Une petite fille qui erre dans une grande ville, hagarde dans un quartier populaire. Des yeux trop grands, trop vifs pour accepter sa
condition de miséreuse, un ventre maigre, une ossature qui tient par miracle
debout. La silhouette de prédateurs autour d’elle, l’ombre d’agresseurs à
chaque pas qu’elle fait, même et plus encore lorsque le soleil décline.
D’un père disparu, il ne lui reste de famille
qu’une mère inconsciente, qui fait des ménages en journée et se drogue la nuit
pour oublier; une vieille grand-mère hémiplégique dont l'âge a avalé l’esprit,
et un petit grand frère qui a déjà subi toutes les offenses de la ville.
La petite est sale et désespérée, elle traîne sur
le trottoir à la recherche d’une vie meilleure. Elle a repéré une jolie
vitrine, avec des vendeuses qui lui semblent bienveillantes. Elle revient les
observer tous les jours, passe des heures assises sur le perron pour se
repaître de leur chance. Elles respirent un air propre, même si elles cachent
derrière l'uniforme leurs tristes histoires personnelles.
Elle aurait voulu rentrer dans leur peau, gagne
chaque jour un peu plus de distance pour se rapprocher. Et le jour où le rêve
est trop fort, elle fait inconsciemment quelques pas dans leur local. On la
chasse, pas méchamment, on la cajole de restes de biscuits, elle dérange leur
commerce. Elle s’en va et va tourner en rond autour du quartier, autour de la
ville, à la recherche d’autres vitrines. Elle n’a nul endroit où rentrer. Personne
ne l’attend dans le cagibi que sa mère squatte.

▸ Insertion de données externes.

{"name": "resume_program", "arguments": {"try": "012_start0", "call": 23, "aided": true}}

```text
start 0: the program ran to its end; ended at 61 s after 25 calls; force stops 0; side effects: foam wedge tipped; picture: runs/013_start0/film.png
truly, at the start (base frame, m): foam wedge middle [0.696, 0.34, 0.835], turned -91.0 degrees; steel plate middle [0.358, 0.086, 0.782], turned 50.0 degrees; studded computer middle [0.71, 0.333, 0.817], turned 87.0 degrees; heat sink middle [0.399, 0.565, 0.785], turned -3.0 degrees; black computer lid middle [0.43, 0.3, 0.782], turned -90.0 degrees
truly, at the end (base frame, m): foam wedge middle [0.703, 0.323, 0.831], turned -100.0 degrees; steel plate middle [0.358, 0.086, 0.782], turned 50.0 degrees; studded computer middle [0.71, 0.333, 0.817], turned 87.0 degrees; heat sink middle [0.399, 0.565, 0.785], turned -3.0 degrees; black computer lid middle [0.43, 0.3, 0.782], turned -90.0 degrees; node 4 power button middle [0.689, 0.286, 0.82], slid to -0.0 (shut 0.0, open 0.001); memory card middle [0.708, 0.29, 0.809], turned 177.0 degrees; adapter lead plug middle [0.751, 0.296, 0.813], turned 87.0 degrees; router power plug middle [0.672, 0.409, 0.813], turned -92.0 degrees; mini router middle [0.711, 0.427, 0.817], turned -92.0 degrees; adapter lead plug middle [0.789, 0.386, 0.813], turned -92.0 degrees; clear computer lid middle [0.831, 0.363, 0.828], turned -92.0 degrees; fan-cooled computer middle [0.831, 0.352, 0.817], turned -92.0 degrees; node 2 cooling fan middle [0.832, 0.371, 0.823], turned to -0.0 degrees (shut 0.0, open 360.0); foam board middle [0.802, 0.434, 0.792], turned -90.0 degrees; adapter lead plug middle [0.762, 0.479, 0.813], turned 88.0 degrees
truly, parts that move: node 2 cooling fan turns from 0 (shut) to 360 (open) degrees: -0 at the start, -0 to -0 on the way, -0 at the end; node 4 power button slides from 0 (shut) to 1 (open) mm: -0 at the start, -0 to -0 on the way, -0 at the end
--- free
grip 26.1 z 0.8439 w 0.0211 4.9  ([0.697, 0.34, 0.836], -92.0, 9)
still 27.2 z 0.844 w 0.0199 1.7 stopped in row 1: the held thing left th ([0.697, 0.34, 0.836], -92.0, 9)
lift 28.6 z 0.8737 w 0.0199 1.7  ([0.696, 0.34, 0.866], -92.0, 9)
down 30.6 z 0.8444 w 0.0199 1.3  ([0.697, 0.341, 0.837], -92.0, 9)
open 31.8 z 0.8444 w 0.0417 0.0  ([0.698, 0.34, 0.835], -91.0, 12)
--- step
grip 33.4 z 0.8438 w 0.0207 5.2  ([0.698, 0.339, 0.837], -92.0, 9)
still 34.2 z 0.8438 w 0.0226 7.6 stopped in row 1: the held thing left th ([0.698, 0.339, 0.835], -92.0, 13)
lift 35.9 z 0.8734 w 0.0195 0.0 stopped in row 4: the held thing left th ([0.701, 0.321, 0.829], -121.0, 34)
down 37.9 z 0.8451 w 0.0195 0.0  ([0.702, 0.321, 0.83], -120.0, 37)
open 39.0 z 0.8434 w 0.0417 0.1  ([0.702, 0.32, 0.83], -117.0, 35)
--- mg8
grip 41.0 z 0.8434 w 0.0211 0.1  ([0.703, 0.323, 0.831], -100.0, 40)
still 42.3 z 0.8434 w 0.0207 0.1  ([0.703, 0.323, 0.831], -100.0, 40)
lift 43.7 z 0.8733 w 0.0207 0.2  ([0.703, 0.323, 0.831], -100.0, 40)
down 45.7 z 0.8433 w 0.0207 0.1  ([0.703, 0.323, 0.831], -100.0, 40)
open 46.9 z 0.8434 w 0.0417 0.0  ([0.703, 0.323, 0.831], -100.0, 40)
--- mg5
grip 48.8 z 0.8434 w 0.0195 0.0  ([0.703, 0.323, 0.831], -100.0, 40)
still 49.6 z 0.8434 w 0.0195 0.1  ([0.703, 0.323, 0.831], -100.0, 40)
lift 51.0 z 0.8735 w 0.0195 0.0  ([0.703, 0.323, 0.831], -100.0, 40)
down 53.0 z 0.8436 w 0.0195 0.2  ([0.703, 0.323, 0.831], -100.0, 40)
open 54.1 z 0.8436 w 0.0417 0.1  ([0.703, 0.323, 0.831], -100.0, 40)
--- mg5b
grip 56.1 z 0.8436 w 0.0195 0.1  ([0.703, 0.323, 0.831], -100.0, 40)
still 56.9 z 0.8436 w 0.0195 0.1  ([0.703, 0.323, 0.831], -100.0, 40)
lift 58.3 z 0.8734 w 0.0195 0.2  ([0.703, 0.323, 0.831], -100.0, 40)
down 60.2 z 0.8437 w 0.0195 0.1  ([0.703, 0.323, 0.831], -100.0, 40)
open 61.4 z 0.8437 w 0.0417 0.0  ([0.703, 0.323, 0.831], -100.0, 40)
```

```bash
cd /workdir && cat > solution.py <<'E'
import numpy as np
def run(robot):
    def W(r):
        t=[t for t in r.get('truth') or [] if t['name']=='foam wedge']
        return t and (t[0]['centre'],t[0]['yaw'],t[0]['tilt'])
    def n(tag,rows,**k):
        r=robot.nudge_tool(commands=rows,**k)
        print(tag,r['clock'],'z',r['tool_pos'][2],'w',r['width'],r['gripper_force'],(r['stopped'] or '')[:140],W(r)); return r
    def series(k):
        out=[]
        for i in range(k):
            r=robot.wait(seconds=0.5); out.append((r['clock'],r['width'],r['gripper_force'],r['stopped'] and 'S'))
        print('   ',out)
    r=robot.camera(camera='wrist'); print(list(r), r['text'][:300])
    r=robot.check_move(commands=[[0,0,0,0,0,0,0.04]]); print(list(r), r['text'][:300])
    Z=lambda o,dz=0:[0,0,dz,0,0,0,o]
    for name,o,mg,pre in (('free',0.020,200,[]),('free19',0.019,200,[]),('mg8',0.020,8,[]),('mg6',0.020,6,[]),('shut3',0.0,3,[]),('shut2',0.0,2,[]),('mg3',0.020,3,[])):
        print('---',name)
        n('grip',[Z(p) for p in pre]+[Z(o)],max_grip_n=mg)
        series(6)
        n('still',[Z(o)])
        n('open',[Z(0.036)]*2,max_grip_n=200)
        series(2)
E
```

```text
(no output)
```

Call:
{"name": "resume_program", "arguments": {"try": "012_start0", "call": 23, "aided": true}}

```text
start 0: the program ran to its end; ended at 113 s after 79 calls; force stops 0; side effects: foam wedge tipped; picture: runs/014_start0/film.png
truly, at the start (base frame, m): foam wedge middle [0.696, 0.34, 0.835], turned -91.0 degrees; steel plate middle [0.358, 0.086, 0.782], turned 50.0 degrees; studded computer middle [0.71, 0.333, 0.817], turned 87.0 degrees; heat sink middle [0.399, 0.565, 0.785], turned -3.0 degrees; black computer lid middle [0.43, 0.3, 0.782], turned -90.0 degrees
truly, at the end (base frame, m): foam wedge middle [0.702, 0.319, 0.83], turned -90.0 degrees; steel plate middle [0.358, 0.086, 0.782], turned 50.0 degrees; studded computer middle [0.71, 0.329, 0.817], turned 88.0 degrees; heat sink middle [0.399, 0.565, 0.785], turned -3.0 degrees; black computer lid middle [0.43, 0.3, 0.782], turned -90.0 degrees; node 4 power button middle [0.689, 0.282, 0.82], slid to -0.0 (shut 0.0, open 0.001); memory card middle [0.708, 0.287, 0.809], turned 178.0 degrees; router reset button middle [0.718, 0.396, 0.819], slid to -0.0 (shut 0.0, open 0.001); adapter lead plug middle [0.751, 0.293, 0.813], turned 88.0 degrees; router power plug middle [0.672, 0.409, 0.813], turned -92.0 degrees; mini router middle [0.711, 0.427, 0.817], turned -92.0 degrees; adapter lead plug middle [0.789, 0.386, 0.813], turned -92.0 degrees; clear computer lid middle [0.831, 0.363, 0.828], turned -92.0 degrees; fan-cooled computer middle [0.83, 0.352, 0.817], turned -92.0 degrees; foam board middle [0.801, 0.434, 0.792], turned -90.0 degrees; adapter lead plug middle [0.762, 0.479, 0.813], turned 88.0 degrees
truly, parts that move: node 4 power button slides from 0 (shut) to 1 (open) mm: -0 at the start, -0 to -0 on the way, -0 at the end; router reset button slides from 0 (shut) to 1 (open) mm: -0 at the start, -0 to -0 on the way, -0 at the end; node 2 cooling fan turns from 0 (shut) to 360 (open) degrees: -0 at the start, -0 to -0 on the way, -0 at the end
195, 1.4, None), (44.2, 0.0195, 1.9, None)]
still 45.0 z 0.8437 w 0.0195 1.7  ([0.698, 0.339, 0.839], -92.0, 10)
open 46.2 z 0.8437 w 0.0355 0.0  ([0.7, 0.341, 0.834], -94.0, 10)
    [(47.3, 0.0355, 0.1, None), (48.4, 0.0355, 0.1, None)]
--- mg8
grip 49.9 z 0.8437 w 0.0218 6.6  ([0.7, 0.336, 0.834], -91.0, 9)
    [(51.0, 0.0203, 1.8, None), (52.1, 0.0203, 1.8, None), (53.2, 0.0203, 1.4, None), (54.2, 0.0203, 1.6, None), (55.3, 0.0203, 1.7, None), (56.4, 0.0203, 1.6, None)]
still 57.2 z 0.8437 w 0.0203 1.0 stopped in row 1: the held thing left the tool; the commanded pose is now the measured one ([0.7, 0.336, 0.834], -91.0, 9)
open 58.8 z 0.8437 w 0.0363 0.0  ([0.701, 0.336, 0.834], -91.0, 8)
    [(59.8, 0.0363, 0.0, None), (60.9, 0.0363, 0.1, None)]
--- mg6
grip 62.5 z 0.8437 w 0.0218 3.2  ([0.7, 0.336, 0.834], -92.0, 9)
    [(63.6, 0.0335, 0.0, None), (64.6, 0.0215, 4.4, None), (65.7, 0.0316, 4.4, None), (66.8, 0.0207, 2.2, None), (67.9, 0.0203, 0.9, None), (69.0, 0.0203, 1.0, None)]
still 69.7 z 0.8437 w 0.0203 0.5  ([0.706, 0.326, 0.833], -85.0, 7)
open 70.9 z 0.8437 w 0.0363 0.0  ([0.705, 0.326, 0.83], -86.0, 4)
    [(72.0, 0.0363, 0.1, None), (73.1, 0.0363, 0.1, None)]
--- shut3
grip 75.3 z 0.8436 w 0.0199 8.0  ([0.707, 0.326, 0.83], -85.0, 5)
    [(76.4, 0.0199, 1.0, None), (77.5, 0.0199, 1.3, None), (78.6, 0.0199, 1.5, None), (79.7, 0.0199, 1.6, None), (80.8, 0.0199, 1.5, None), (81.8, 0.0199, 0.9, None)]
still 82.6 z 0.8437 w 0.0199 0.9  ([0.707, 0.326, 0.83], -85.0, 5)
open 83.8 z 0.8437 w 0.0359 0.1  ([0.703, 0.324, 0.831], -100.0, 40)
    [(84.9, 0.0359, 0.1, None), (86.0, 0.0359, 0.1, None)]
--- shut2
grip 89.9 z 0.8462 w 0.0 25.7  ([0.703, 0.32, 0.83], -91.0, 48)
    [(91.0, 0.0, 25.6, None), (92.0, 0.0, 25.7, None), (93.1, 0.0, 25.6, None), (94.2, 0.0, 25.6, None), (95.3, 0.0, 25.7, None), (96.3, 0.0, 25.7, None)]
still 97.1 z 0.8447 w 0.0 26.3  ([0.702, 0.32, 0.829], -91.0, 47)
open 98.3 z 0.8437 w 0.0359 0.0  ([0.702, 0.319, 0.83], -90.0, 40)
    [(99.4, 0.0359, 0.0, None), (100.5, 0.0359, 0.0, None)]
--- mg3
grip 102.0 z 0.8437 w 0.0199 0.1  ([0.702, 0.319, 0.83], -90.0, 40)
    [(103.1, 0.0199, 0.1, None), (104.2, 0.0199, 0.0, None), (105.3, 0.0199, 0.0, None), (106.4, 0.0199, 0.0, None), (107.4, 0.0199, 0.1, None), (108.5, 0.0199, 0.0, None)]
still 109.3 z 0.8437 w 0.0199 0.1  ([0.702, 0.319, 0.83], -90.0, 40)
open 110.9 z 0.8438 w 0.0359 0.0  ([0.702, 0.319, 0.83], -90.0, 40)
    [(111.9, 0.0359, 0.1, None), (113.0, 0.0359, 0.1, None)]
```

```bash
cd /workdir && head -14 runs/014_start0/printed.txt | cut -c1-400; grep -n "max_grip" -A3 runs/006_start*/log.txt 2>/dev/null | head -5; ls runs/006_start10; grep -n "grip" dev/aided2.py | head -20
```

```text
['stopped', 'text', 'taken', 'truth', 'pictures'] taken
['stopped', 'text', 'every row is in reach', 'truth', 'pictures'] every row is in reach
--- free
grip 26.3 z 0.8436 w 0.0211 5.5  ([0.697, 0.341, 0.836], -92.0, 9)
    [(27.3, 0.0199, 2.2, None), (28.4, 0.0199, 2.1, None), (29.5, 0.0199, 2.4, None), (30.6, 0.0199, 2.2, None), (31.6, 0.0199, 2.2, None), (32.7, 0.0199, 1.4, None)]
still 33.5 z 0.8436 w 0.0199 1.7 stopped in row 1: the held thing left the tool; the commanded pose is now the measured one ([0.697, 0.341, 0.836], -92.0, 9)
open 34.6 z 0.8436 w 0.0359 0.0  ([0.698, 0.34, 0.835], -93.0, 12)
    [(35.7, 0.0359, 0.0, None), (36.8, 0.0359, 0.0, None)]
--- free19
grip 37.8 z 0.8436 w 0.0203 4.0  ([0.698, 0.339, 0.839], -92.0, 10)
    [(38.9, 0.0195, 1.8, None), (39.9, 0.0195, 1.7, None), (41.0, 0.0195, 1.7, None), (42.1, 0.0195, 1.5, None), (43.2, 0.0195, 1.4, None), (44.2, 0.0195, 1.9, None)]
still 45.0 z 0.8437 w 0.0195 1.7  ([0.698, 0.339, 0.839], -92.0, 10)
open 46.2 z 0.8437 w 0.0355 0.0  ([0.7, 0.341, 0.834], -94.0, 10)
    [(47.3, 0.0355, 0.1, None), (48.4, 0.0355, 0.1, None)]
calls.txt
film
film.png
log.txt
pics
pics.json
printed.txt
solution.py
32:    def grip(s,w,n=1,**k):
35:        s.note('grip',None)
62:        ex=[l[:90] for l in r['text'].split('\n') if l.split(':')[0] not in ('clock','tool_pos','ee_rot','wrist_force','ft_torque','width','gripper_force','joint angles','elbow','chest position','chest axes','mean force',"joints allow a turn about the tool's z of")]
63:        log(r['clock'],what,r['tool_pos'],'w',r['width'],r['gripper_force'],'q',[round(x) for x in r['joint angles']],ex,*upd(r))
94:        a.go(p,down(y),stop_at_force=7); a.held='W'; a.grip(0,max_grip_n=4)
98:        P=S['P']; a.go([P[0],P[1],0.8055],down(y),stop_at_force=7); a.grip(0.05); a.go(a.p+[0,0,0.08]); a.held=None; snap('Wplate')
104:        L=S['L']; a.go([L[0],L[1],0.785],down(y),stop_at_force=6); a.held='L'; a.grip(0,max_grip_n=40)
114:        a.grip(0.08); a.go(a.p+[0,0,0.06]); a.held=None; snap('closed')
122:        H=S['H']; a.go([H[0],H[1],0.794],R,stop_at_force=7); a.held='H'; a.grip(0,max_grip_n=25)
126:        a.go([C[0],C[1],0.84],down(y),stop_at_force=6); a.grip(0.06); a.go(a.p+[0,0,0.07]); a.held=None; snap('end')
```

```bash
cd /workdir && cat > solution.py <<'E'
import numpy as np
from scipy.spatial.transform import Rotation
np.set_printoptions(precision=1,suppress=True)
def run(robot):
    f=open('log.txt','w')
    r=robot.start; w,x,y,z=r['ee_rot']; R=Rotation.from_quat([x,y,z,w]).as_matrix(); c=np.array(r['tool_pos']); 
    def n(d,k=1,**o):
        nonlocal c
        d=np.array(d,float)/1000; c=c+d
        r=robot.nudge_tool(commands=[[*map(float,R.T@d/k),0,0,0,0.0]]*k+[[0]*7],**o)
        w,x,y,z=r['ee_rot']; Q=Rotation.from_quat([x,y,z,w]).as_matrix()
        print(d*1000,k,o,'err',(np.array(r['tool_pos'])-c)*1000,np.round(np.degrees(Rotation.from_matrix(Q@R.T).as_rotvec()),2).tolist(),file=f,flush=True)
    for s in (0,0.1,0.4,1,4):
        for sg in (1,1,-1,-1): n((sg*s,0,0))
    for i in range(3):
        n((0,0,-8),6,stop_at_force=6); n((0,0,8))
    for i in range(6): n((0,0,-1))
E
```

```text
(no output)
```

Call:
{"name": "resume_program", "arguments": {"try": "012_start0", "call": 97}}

Elle revient le lendemain. Son regard est à lui
seul un cri de détresse, un appel SOS. Elle ne parle pas, ne demande rien. Elle
est là juste pour regarder, ne fait de mal à personne. On finit par la prendre
en pitié, on recherche sa mère qui disparaît des semaines entières, on parle à
sa grand-mère allongée sur une natte qui discute déjà avec ses visiteurs invisibles. Le chaos assourdit les têtes, le frère est également absent ce jour-là, encore. On cotise, on l’emmène au Hammam pour la laver de l’outrage du temps.
On l’habille de vêtements trop grands qu’on a récoltés chez les uns et les
autres… On lui trouve même une garderie... Pour la garder un temps, le temps
que la journée passe, que son ombre ne plane plus, et qu’elle ne soit la
vitrine de la misère… Un rappel permanent de la maladie dont notre société souffre.
Son histoire est celle de milliers d’autres. Ils
traînent dans les quartiers périphériques de nos villes, des milliers de garçons
et de filles, qui ne quémandent pas notre compassion, ils sont nés de hasard de
destin, c’est tout. Ils ont un air absent, blasé. Leur regard criant au début,
perd de plus en plus de son brillant, il s’estompe et laisse place à ce
mal-être qui ronge nos villes.
Nous aurons beau l’orner de tous les atours, nos
cités resteront hantées par ces yeux qui s’éteignent par l’indifférence des
gens. La société civile ne pourra recueillir toutes les âmes damnées que
rejettent nos villes et campagnes. La pauvreté n’est pas un vain mot, elle
nous environne et se terre partout. Ni
le maquillage ni les petits à-coups de prise de conscience ne peuvent la
gommer.
La faim est un sentiment primitif, qui ne connaît
pas les conventions. Elle est laide, traître et sauvage. Il n'est pas étonnant que les vitrines servent
de premières cibles à chaque mouvement populaire, leur transparence exacerbe le
sentiment d'injustice.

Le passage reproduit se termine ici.